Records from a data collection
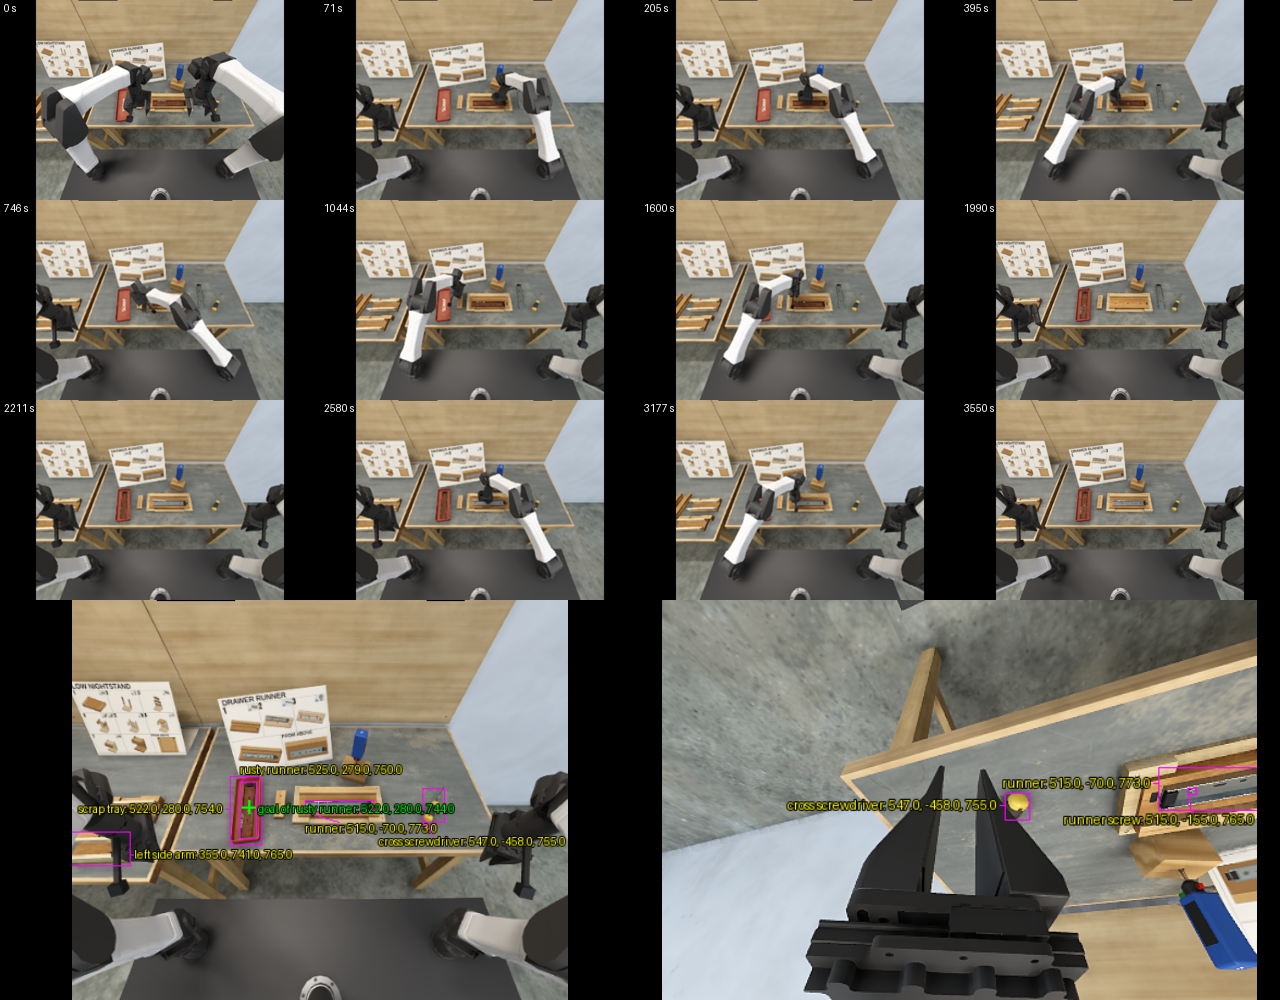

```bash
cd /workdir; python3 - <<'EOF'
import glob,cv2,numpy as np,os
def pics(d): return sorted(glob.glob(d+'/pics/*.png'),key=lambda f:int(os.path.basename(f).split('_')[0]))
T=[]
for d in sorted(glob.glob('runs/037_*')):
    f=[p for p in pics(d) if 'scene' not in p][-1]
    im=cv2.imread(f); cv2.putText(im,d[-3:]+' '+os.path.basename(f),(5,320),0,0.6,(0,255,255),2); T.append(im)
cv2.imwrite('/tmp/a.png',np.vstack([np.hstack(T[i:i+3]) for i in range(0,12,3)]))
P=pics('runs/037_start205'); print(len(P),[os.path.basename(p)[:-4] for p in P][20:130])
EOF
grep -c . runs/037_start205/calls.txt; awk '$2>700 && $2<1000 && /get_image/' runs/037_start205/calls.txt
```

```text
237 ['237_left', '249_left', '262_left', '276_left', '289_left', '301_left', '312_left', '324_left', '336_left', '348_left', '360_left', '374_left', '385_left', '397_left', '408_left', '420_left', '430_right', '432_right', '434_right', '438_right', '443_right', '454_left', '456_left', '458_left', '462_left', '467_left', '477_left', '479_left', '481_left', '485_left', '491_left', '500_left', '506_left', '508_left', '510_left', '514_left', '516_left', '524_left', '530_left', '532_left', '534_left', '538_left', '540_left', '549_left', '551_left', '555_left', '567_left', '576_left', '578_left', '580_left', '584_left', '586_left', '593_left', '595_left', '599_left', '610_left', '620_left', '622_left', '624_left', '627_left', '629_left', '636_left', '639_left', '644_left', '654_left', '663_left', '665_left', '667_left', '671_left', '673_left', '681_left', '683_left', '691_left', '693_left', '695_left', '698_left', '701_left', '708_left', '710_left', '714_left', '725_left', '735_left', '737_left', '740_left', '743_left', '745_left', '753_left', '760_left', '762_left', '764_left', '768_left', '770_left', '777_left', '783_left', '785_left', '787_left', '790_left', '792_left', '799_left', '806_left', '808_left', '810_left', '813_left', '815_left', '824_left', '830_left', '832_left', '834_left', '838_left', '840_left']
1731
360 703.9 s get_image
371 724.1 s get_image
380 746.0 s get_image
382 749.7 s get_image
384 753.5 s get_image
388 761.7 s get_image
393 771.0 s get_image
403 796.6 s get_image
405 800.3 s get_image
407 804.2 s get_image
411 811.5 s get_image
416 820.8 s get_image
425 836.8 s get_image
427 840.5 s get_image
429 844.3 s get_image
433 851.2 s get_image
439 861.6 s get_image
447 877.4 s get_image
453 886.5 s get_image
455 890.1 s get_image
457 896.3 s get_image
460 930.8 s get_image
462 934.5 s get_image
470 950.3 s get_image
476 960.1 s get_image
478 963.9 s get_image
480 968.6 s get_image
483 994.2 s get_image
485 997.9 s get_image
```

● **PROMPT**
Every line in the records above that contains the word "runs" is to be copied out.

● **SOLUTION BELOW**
for d in sorted(glob.glob('runs/037_*')):
P=pics('runs/037_start205'); print(len(P),[os.path.basename(p)[:-4] for p in P][20:130])
grep -c . runs/037_start205/calls.txt; awk '$2>700 && $2<1000 && /get_image/' runs/037_start205/calls.txt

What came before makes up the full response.